Regardless of repeated threats to take action, the Russians have hardly ever tried to cease this circulate of Western matériel into Ukraine. Pentagon officers say the Russians have been busy preventing in different components of the nation and concern Ukraine’s air defenses. “That circulate nonetheless continues,” Mr. Kirby stated.

Britain, which has been extra public about its contributions within the post-Brexit interval, has equipped about $588 million of matériel, together with anti-tank and anti-ship missiles and long-range artillery.

Coaching the Ukrainians on new tools in the course of a conflict is a problem, although. A few dozen Ukrainian troopers have been already coaching in the US, and the Pentagon has taught them to make use of trendy armed drones, just like the 700 or so Switchblade drones that Washington is now offering.

Army officers name the weapon, which is carried in a backpack, the “kamikaze drone,” as a result of it may be flown instantly at a tank or a gaggle of troops and is destroyed when it hits the goal and explodes.

Greater armed drones, like American-made Predators or Reapers, could be tough for Ukrainians to fly and could be simply destroyed by Russian fighter planes. However Pentagon officers stated the small, moveable kamikaze drones may show less expensive and elusive towards Russian armored convoys.

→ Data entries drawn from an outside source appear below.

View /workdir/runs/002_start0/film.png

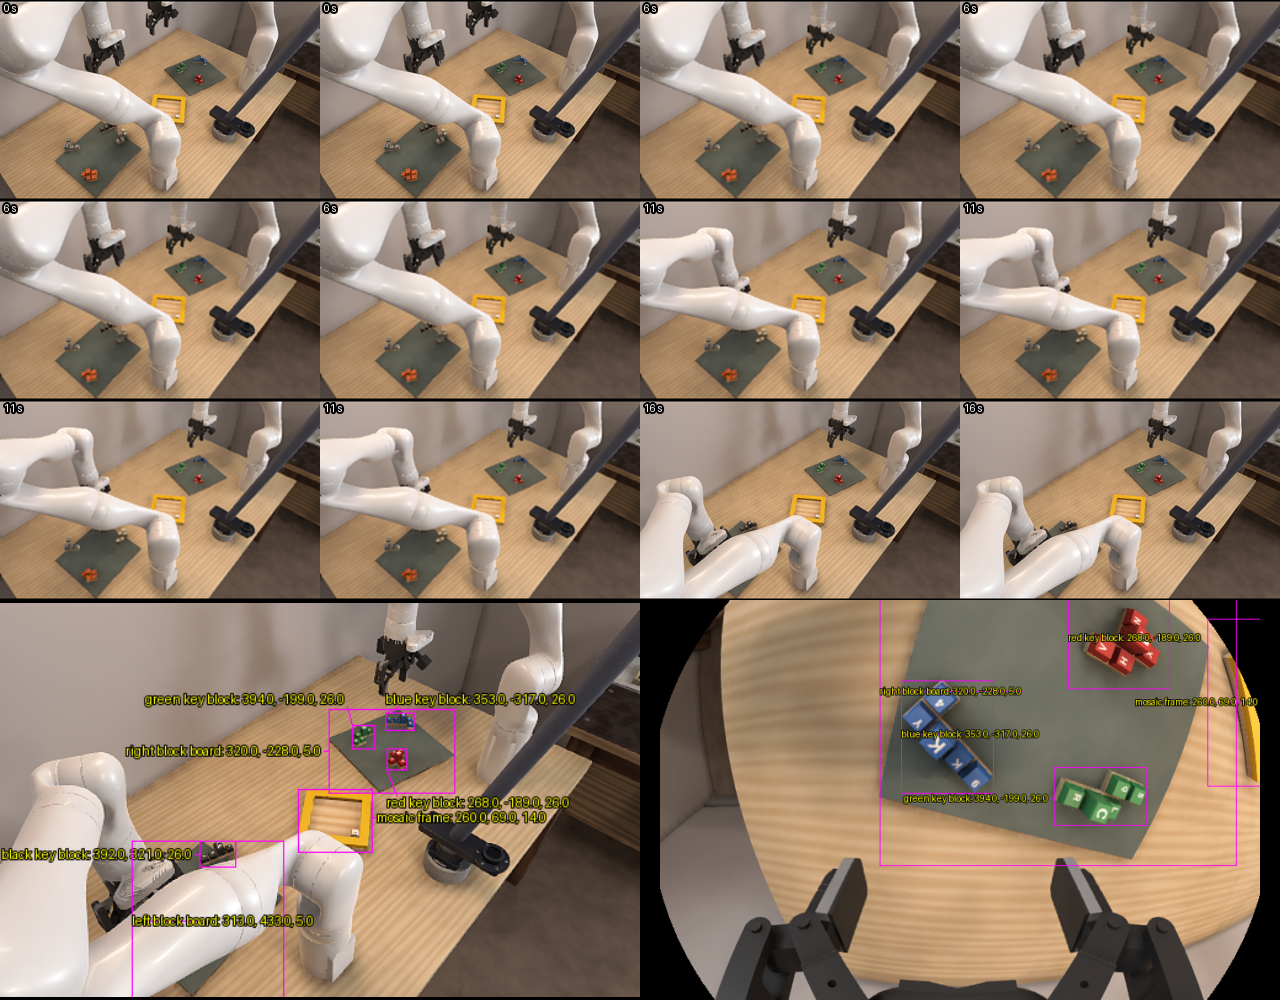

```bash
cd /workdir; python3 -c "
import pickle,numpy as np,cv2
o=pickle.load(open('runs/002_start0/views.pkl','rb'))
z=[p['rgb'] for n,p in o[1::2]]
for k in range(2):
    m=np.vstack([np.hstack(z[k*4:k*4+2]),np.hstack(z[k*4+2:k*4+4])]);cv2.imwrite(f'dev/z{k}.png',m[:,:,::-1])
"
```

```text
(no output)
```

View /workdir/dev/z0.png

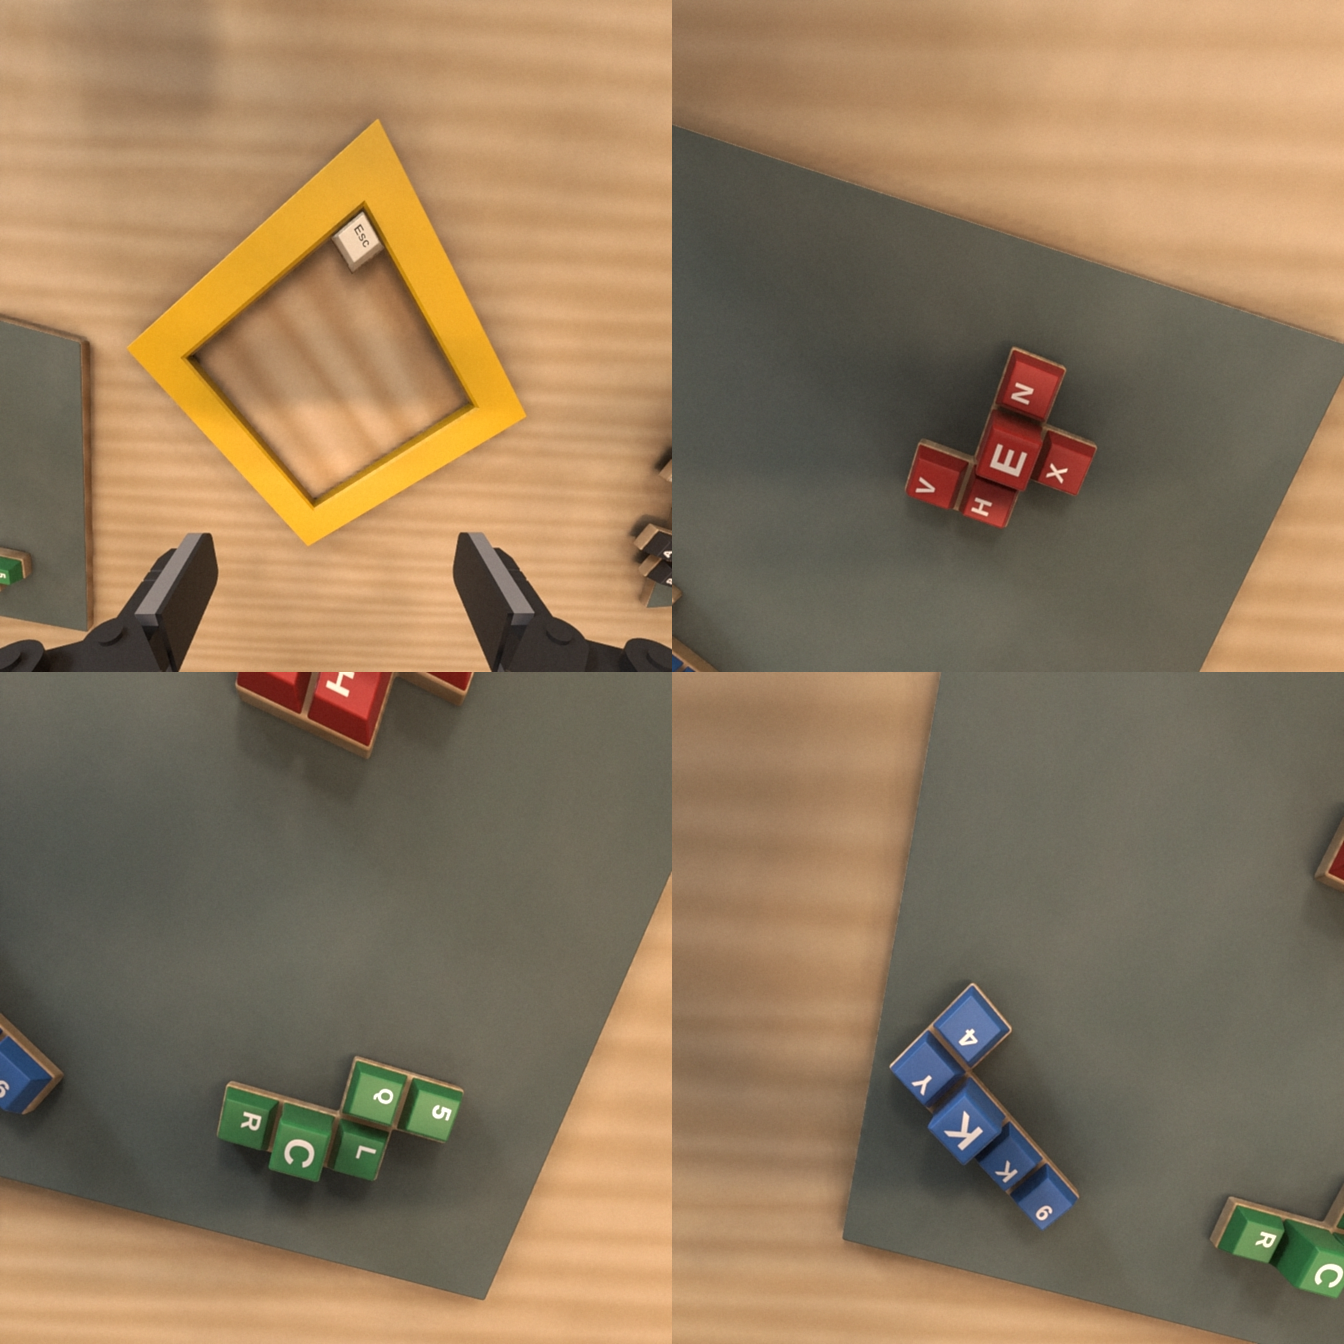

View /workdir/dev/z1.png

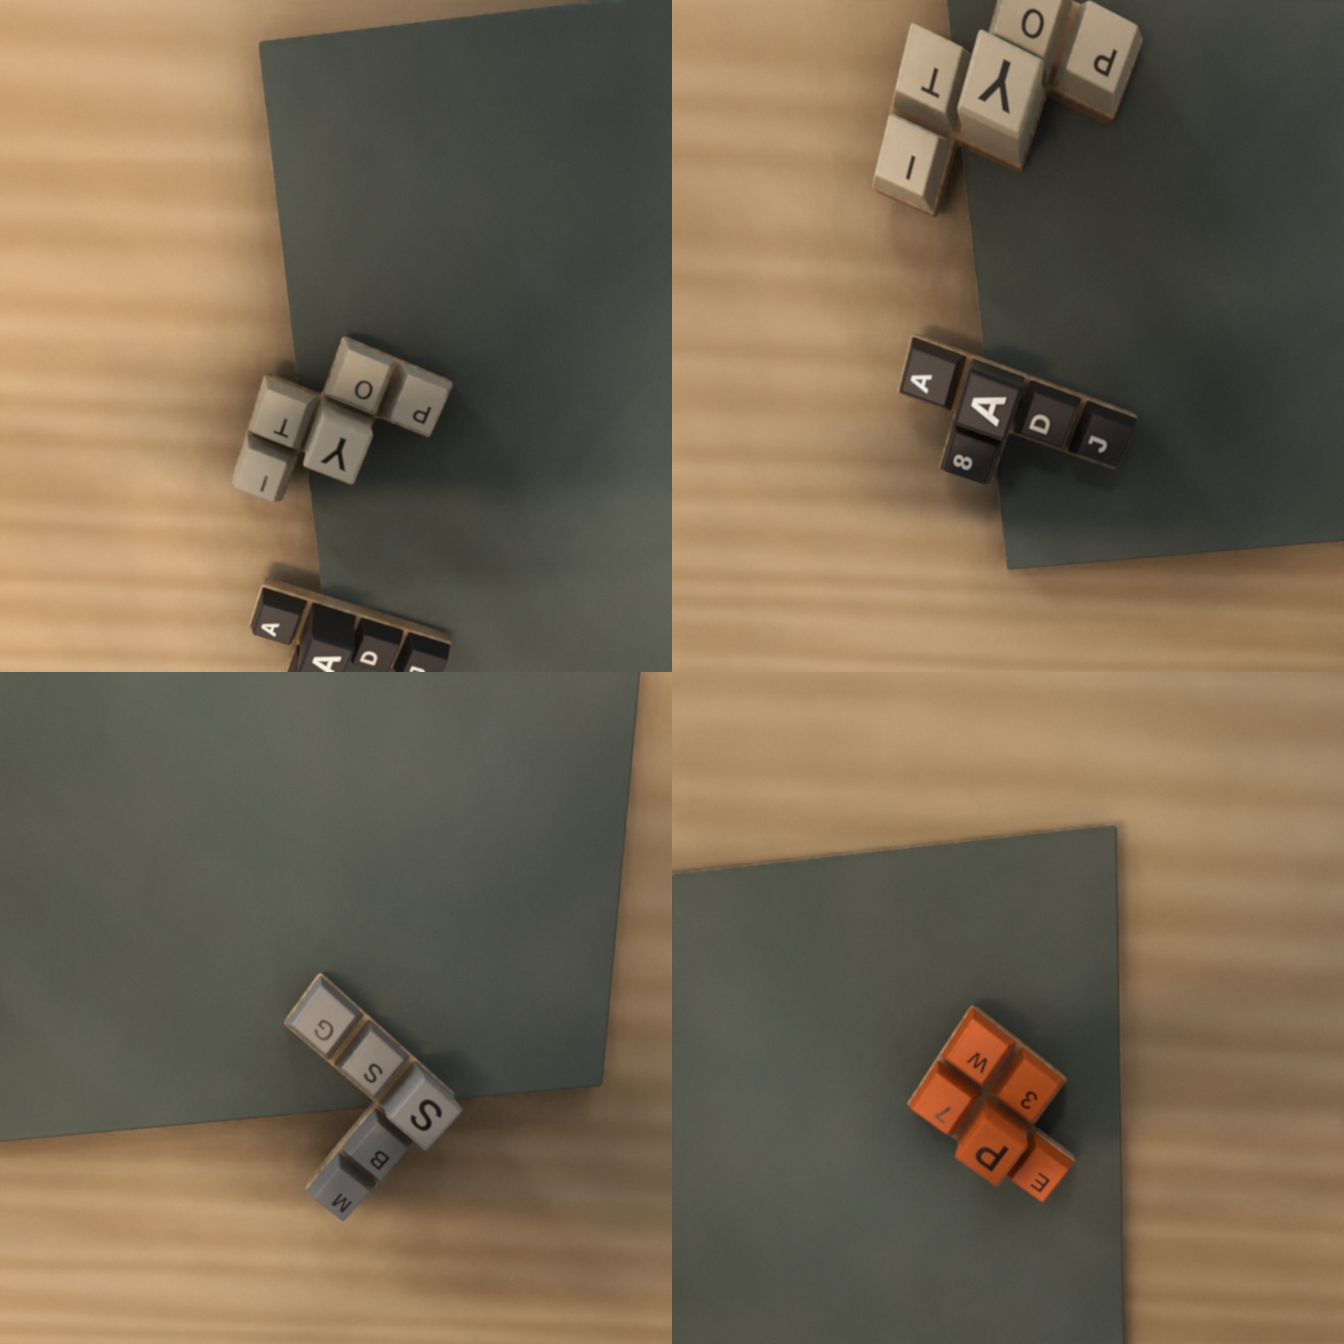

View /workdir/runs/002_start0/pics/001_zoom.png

After the White Home introduced the most recent $800 million tranche of weapons for Ukraine final week, Mr. Kirby stated that American troopers would practice Ukrainian forces in neighboring international locations to make use of a number of the newer, extra refined tools Washington is offering, like radar techniques, in addition to the 155-millimeter howitzers and 11 Mi-17 helicopters.

“We’re conscious of the clock, and we all know time shouldn’t be our pal,” he stated.

Reporting was contributed by Jack Ewing from New York, John Ismay and Katie Rogers from Washington and Erika Solomon from Berlin.